Dans le présent existe donc le monde donné là et cette bizarrerie du « là » (qui revient au final à l’étendue de Descartes ; l’être par Descartes est « là » comme étendue-monde, et notre-être est « posé » dessus cette surface d’espace temps, comptée un par un, et c’est uniquement par ce retour incompréhensible sur (soi) qu’est le doute-cogito-infini-corps-étendue qui « ça nous vient »… quoi ? On ne sait pas).

Si le monde dans toute sa matérialité est la mémoire de tout ce qu’il est, fut et tend vers ce qu’il sera, le présent intervient par le point indescriptible qu’il impose. Et comme notre être, bien qu’il s’imagine dans un autre regard, serait-il lui-même son propre autre regard (qui n’existe pas comme autre, ou plus exactement qui est Autre en un sens étrange), est articulé au présent, c’est dans l’activisme même du présent, de l’actualisation que notre être est constamment rassemblé et désassemblé. Et il n’est pas étonnant que la position du moi soit douloureuse, épouvantable, ou limitativement heureuse ou adorable. Parce que ce qui est acquis se fonde sur la séparation, mais la séparation est ce qui permet la réalisation, la ré-articulation.

Et il est clair que si il existe une structure adéquate, ça n’est plus le bonheur ou la réussite qui produisent une réalisation, bonheur et réussite qui sont des effets, mais l’acquisition structurelle de notre être par son éclatement, sa remontée interne en et par la structure ; cette remontée n’est rien d’autre que le devenir lui-même, à savoir notre historicité, le devenir structurel depuis les grecs, le devenir qui en d’autres mondes s’est réfléchi structurellement (on a déjà noté la ressemblance d’Eckhart et de la pensée orientale), et pour les mois, puisque c’est le présent qui actualise, il est apparent que l’exposition, le déroulement, le ré-enroulement, l’exactitude plutôt que l’incertain, l’extension et l’intensification de la personnalisation, sa recomposition active et non plus son état inerte de « nature humaine » ou de « personnalité destinale », l’échappée hors du destin précisément, et ce par épuisement dans l’actualisation de ce qui se tient massivement et pèse dans la mémoire du moi, dans sa matérialisation, sa donnée pesante qui envahit le présent.
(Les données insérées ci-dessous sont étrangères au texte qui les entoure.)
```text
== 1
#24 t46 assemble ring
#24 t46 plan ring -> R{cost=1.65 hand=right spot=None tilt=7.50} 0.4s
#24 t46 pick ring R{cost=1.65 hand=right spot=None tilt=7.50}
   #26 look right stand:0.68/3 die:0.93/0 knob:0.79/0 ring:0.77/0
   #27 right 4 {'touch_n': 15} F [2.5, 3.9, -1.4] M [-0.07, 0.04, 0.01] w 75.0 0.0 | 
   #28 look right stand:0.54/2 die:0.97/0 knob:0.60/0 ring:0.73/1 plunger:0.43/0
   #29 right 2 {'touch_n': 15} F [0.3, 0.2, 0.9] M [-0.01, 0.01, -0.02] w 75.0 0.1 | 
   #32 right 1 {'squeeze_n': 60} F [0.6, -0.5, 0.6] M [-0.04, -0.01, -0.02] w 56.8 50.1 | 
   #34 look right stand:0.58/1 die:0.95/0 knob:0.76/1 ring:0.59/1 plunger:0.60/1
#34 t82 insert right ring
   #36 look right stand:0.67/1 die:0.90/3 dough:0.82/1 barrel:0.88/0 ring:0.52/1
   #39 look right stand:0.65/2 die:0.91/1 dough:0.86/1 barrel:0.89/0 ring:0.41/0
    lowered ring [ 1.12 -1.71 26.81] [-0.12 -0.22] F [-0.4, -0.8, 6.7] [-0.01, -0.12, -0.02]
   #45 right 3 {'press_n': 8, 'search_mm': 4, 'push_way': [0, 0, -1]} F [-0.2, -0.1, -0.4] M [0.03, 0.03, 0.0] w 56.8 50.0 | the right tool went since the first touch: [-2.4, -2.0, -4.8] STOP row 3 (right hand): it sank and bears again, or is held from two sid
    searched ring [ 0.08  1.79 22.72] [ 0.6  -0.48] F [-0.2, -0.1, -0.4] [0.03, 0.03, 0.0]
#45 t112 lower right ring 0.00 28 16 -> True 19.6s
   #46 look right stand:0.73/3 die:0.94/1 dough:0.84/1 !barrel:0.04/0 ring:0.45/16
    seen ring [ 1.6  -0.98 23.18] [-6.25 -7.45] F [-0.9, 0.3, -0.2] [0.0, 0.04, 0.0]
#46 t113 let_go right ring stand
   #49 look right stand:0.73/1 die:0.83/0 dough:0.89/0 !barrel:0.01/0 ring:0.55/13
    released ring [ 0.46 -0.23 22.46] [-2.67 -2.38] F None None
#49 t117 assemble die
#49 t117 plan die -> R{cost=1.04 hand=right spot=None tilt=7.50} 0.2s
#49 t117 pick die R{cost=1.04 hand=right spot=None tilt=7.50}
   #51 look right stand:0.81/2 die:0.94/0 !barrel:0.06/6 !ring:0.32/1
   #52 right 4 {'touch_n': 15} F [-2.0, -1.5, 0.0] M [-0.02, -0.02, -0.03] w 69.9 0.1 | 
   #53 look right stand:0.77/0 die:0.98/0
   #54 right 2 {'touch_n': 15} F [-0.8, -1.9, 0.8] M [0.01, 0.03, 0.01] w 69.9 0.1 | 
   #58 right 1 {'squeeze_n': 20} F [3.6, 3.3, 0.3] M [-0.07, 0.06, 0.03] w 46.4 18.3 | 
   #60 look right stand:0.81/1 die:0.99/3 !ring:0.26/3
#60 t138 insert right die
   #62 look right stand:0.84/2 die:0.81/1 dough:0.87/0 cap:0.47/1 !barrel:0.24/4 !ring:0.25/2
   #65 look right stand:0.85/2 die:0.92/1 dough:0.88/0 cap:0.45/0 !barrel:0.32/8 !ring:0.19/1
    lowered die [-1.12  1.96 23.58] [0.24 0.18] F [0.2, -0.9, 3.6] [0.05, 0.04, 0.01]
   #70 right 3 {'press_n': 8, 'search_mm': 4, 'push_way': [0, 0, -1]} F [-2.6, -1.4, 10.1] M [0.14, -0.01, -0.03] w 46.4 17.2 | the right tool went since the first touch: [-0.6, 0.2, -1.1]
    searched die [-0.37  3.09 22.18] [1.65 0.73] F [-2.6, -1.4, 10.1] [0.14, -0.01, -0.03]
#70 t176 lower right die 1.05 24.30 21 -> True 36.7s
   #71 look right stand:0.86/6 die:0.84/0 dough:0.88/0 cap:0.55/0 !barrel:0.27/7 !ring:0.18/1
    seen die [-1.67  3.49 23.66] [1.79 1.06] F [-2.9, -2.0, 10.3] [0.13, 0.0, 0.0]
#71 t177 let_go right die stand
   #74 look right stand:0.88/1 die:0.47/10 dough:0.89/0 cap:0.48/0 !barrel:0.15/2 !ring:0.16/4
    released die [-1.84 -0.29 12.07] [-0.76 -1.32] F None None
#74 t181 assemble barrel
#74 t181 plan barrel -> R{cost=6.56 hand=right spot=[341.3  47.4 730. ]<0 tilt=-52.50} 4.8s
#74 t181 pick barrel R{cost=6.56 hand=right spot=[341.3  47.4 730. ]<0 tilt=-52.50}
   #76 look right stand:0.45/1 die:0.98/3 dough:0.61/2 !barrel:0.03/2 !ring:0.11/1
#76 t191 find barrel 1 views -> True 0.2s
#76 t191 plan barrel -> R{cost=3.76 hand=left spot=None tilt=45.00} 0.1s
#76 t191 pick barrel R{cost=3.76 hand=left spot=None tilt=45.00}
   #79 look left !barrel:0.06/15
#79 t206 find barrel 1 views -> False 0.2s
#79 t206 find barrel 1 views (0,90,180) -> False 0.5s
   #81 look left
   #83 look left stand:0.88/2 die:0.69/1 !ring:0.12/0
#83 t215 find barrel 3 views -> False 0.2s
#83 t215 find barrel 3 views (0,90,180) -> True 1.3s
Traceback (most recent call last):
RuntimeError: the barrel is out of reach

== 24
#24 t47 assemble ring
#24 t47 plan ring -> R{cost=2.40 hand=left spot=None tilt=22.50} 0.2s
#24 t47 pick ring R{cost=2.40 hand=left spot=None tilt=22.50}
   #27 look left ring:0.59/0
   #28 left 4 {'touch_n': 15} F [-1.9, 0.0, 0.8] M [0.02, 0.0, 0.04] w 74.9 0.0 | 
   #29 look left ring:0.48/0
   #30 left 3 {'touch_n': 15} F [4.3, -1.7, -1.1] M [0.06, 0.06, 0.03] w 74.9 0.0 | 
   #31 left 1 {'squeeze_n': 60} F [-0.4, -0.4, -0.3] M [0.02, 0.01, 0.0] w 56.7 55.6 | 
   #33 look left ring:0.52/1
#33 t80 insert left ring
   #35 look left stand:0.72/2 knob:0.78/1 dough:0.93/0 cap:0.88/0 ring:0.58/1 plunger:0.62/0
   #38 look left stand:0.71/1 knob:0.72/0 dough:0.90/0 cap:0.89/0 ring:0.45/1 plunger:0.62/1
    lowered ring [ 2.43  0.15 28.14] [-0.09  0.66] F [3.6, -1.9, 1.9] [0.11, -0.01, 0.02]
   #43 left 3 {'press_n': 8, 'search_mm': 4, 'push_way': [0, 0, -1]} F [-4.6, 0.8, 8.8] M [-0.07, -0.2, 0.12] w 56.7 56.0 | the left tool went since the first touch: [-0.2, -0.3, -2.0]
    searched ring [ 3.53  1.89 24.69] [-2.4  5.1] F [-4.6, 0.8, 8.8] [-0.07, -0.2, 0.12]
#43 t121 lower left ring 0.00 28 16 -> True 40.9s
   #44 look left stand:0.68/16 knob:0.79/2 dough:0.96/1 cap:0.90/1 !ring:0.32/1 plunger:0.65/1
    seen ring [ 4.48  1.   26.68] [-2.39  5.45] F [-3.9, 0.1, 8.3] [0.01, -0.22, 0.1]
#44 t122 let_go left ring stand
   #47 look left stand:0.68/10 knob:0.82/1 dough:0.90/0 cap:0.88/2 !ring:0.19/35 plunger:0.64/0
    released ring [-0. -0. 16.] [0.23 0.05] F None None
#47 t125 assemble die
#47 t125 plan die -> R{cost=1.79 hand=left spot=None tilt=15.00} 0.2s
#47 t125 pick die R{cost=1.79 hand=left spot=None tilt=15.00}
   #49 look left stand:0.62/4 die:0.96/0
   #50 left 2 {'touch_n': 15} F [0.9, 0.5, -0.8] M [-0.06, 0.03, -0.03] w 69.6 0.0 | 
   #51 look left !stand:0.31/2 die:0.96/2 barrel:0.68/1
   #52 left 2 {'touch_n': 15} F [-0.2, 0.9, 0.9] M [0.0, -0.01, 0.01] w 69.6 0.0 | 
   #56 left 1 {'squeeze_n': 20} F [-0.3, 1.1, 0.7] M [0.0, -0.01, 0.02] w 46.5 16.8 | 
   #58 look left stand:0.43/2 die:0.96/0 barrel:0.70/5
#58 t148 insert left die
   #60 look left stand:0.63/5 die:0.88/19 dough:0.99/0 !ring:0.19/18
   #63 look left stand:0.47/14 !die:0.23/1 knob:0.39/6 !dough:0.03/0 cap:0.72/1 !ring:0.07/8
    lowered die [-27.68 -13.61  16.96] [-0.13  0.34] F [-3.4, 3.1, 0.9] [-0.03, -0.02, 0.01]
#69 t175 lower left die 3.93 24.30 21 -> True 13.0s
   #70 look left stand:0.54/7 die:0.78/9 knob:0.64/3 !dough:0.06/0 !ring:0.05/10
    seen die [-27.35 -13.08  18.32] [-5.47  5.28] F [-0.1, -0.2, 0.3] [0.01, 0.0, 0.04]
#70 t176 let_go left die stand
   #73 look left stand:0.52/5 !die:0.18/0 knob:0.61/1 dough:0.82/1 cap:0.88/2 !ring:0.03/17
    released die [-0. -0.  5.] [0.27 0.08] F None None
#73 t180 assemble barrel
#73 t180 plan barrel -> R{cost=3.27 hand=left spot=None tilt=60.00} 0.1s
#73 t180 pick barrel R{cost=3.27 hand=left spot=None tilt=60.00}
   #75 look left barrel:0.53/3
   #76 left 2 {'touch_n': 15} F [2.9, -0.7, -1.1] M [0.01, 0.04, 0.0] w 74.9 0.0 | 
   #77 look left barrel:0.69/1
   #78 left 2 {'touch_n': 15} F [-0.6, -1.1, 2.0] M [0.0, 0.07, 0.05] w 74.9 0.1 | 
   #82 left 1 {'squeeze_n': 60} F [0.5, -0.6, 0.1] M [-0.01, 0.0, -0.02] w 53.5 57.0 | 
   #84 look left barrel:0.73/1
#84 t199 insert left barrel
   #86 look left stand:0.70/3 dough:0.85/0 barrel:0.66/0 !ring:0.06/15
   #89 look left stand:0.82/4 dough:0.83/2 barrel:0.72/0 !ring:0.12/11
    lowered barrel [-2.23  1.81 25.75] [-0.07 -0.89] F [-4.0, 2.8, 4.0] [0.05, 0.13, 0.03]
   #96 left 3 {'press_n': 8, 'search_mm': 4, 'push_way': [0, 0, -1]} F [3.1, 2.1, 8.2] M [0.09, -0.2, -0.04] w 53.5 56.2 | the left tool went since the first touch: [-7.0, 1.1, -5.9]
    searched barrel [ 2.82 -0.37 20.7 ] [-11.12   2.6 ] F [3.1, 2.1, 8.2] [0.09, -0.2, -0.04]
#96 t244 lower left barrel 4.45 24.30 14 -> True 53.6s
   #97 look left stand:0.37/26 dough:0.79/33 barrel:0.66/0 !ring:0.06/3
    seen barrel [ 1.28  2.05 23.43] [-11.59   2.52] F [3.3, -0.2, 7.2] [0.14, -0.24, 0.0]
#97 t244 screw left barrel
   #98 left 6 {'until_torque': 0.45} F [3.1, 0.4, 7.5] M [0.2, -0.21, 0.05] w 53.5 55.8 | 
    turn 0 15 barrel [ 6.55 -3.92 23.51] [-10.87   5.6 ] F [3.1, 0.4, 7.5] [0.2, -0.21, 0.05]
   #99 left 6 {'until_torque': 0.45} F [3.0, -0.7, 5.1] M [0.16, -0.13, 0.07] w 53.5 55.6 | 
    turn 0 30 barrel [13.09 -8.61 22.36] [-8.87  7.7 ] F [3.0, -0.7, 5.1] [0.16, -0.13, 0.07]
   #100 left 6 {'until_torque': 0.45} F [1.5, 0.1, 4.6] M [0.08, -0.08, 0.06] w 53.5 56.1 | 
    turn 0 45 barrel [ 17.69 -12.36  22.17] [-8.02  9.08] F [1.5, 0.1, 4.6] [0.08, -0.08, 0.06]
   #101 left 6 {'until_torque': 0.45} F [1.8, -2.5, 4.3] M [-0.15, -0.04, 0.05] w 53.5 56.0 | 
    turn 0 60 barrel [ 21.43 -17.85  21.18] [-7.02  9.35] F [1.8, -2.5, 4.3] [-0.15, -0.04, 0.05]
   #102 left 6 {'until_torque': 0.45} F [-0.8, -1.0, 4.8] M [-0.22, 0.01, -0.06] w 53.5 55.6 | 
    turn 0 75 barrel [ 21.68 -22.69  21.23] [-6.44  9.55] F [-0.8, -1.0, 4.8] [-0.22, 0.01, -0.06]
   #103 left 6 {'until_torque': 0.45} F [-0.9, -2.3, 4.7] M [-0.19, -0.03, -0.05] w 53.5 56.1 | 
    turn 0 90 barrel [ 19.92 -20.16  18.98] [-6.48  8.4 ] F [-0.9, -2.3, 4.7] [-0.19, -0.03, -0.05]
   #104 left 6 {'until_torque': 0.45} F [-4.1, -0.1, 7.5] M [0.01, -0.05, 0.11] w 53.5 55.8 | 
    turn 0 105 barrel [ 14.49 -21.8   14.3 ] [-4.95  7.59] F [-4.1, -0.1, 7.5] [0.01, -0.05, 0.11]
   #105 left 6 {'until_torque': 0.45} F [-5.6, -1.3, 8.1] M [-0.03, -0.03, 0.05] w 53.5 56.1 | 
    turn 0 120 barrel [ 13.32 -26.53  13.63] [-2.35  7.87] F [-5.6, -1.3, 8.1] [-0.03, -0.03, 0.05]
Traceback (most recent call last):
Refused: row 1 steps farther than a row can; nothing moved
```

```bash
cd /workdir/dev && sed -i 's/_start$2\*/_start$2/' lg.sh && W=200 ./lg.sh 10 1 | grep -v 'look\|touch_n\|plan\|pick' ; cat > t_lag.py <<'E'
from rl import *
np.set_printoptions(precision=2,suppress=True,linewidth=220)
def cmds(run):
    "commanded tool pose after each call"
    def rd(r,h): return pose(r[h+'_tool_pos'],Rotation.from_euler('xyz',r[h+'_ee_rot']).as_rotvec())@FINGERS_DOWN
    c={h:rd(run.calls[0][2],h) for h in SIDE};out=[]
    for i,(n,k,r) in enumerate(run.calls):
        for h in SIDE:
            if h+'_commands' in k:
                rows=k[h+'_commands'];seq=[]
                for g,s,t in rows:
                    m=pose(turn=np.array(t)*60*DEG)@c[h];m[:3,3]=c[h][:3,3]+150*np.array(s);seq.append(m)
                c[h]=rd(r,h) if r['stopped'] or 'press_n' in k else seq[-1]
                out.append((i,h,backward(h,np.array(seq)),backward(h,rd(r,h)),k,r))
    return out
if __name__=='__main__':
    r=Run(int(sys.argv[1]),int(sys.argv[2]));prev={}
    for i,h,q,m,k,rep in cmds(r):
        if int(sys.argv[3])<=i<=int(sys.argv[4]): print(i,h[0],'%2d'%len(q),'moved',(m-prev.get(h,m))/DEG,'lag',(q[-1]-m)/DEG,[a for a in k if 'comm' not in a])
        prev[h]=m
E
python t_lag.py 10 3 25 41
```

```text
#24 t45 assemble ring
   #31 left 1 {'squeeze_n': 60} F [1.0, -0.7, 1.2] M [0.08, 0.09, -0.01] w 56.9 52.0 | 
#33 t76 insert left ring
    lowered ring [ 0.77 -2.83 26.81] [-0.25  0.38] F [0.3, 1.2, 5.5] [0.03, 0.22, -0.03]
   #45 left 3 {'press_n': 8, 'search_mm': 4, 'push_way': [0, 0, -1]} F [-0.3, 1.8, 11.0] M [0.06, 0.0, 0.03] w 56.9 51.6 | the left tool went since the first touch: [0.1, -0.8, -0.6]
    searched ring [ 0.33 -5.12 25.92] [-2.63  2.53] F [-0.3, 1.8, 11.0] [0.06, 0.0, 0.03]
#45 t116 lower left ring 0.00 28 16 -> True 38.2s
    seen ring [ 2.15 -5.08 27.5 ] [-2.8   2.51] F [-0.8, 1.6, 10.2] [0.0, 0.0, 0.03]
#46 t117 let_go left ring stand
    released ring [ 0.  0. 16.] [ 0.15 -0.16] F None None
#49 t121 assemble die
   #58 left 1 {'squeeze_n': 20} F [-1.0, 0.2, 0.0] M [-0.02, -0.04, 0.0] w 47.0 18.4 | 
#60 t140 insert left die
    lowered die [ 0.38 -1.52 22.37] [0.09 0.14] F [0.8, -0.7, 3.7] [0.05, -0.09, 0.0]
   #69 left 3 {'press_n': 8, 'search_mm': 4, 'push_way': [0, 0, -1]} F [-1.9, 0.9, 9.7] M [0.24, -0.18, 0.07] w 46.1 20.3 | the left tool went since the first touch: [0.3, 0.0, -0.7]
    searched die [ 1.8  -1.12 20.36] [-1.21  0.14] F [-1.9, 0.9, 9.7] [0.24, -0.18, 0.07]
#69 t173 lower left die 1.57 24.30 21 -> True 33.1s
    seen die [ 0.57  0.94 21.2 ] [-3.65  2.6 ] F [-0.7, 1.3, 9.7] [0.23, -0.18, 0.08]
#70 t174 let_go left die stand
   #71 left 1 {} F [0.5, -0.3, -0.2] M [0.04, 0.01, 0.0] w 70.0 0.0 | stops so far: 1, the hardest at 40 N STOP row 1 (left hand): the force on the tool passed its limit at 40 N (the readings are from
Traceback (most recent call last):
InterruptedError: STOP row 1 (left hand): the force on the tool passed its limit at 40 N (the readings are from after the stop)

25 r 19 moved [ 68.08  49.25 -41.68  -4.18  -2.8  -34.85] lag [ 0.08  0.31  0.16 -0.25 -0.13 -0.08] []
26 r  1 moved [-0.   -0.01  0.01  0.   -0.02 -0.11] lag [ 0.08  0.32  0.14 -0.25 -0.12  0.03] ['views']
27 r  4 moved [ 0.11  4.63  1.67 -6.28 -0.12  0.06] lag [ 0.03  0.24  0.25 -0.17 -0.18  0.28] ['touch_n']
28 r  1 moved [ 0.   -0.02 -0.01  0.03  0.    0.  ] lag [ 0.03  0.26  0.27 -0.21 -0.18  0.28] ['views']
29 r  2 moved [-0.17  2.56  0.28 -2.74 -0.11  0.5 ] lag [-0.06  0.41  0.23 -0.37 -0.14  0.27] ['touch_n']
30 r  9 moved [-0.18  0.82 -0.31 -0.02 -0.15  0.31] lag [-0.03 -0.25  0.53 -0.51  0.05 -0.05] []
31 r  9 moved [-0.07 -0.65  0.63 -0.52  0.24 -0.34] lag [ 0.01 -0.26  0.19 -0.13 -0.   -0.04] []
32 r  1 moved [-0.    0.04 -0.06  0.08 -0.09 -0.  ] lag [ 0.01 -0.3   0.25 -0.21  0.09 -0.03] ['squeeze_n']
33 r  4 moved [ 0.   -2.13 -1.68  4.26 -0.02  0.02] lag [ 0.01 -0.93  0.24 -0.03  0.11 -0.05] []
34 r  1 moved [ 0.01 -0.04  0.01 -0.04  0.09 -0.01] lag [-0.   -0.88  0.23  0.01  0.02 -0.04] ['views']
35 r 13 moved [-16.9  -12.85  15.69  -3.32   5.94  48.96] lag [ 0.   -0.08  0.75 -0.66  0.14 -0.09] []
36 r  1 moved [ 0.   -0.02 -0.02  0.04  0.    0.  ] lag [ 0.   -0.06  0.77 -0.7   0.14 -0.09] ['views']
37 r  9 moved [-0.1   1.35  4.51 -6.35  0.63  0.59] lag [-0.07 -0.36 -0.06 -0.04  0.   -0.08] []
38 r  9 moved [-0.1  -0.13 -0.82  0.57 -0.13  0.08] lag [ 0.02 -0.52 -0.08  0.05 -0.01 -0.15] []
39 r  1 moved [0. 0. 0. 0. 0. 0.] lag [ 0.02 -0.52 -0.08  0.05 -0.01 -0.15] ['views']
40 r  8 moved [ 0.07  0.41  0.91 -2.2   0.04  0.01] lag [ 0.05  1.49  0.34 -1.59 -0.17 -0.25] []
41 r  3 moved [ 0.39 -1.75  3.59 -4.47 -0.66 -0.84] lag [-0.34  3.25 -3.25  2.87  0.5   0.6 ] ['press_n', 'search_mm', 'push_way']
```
Et de même que les grecs n’inventent pas des « idées » mais découvrent la structure même (la conscience-de intentionnelle qui crée des machines, politiques, esthétiques, éthiques, idéelles, des machines intentionnalisatrices, les systèmes philosophiques, qui démultiplient les possibilités de conscience), de même les mois et l’hypothèse de la « nature humaine » (sur laquelle sont fondés le libéralisme ou le communisme) œuvrent précisément à désenrouler ce piège de notre « nature », de notre matérialisation, de notre incorporation ; la structure se rendra-t-elle capable en un corps ? En un moi ? En une humanisation ? Ce dont nous jouons ce ne sont pas des idées mais d’une part une structure réelle, et d’autre part la matérialisation même des corps et des langages et des groupes et des signes. Ça doit se remuer du dedans et non pas s’imaginer abstraitement. Et c’est pour cela que l’on souffre, que l’on souffre physiquement.